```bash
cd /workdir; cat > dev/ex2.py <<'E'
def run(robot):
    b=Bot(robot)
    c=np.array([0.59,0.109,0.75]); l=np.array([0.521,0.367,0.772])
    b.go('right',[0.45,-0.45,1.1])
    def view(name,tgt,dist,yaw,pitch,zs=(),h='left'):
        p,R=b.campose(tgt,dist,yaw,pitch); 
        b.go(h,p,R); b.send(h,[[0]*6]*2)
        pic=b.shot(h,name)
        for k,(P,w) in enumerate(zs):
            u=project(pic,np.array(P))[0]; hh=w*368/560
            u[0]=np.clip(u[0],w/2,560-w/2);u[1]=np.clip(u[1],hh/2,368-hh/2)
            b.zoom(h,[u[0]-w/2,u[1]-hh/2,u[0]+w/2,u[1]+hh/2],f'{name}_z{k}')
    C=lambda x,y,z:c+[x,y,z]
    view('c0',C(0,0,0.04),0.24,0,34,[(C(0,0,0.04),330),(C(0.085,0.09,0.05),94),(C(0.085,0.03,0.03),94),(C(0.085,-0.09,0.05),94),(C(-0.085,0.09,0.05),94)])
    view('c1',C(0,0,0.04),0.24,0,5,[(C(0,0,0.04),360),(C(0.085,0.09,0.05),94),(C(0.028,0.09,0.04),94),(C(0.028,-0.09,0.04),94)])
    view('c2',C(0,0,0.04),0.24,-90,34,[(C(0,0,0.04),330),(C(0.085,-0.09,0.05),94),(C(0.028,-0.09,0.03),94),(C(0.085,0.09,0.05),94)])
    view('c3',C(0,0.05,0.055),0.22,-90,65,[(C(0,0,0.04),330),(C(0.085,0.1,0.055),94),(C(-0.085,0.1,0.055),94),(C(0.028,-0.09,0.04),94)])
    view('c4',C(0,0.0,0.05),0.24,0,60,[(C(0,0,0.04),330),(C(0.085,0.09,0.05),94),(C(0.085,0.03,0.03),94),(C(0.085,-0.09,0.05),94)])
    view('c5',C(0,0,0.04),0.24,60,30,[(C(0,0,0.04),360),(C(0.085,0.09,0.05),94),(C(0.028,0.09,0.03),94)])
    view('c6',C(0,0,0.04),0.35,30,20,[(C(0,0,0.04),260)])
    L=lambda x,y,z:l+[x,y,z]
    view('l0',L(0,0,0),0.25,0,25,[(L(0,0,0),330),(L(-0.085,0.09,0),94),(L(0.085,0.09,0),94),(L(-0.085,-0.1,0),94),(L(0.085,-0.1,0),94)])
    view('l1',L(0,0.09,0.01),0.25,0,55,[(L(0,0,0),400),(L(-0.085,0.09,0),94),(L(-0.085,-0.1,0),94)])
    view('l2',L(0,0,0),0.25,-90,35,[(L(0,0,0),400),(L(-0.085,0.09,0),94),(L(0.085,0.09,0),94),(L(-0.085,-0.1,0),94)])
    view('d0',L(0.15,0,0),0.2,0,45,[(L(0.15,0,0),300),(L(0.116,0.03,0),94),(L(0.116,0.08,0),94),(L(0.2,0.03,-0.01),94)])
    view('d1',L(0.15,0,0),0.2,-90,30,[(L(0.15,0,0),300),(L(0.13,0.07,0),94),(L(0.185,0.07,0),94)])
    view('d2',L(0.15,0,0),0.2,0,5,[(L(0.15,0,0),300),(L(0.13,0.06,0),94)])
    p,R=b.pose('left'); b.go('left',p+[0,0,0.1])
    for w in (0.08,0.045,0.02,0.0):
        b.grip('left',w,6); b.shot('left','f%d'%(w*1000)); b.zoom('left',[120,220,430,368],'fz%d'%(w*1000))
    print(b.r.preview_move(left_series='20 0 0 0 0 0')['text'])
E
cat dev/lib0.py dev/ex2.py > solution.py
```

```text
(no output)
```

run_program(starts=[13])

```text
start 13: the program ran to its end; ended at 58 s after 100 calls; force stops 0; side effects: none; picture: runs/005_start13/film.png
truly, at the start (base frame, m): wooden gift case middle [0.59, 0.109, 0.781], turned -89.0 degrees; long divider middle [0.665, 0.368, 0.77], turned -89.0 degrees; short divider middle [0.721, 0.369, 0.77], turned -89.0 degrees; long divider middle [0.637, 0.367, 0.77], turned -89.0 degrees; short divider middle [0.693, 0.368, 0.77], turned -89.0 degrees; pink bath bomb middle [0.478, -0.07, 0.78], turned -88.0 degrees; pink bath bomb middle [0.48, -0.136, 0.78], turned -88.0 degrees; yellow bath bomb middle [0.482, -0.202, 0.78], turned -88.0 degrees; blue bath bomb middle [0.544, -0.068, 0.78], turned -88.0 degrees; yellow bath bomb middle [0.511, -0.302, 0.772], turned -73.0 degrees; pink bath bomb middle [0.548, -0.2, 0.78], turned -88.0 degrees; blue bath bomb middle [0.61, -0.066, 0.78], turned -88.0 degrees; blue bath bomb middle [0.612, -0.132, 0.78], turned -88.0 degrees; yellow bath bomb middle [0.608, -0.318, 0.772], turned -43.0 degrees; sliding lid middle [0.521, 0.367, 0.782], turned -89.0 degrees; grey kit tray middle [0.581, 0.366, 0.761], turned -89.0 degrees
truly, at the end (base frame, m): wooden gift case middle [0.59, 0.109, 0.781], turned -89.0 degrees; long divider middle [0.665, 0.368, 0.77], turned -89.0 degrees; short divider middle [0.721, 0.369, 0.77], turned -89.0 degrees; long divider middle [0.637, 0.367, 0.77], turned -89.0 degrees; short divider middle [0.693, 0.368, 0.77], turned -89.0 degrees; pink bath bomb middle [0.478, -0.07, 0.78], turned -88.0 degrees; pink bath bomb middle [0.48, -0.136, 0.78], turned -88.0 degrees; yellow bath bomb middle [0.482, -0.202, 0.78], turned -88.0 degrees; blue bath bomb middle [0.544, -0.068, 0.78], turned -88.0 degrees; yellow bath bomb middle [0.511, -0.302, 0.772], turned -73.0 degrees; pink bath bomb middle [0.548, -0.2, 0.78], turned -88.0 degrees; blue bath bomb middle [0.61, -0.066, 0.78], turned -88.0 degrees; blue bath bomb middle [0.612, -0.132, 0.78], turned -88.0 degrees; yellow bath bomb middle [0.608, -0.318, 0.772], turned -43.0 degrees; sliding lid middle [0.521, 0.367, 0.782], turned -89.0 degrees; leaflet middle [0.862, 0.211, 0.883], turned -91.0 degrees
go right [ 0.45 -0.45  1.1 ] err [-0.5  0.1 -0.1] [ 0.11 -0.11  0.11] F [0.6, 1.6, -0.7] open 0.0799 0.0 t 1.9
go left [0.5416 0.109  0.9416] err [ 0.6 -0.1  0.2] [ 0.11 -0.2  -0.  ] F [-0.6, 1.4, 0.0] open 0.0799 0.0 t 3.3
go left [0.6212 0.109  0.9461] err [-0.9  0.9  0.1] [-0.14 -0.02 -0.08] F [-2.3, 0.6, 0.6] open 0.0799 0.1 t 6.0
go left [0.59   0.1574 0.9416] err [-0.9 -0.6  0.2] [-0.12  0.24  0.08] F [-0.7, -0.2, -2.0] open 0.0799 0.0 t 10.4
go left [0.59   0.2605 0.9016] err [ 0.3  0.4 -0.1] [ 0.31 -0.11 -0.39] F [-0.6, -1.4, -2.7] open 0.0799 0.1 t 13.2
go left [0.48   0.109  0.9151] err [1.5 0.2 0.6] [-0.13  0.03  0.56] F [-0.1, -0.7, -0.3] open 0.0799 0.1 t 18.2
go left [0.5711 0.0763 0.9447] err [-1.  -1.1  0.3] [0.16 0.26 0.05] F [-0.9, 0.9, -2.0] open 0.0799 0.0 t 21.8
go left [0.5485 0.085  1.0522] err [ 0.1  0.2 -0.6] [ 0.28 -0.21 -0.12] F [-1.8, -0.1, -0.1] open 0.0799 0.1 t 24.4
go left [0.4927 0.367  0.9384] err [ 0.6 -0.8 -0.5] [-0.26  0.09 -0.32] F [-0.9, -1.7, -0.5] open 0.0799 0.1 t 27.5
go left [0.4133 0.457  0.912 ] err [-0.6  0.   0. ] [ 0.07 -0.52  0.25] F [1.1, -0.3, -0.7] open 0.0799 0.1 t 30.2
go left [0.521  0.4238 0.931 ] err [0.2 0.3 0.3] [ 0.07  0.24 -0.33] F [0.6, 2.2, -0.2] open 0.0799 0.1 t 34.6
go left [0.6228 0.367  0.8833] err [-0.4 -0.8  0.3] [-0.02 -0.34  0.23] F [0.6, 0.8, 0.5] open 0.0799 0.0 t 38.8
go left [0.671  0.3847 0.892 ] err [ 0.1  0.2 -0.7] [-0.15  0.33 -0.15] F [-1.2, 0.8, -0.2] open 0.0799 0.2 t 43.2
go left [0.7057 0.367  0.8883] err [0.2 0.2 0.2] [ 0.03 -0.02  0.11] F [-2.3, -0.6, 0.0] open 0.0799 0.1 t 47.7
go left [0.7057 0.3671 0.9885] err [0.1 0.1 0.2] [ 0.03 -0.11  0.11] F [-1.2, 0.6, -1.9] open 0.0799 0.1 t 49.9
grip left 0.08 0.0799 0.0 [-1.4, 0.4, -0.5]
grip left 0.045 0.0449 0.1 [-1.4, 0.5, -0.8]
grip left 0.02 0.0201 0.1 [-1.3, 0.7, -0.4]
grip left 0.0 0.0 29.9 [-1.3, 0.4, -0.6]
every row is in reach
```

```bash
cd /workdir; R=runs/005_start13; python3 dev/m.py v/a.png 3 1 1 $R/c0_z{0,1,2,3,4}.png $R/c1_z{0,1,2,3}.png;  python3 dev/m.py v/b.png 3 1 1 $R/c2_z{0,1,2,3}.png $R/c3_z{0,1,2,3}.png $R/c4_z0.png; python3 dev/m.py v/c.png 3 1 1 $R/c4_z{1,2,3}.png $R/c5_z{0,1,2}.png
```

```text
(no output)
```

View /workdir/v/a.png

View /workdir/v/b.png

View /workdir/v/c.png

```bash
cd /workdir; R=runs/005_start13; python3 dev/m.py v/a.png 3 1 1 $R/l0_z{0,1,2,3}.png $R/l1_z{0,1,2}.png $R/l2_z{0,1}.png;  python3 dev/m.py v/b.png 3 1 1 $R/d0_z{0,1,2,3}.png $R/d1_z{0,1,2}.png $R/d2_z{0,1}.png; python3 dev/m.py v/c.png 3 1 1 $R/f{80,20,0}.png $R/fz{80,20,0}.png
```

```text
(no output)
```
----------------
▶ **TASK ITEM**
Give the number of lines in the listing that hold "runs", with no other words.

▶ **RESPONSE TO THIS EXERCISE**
3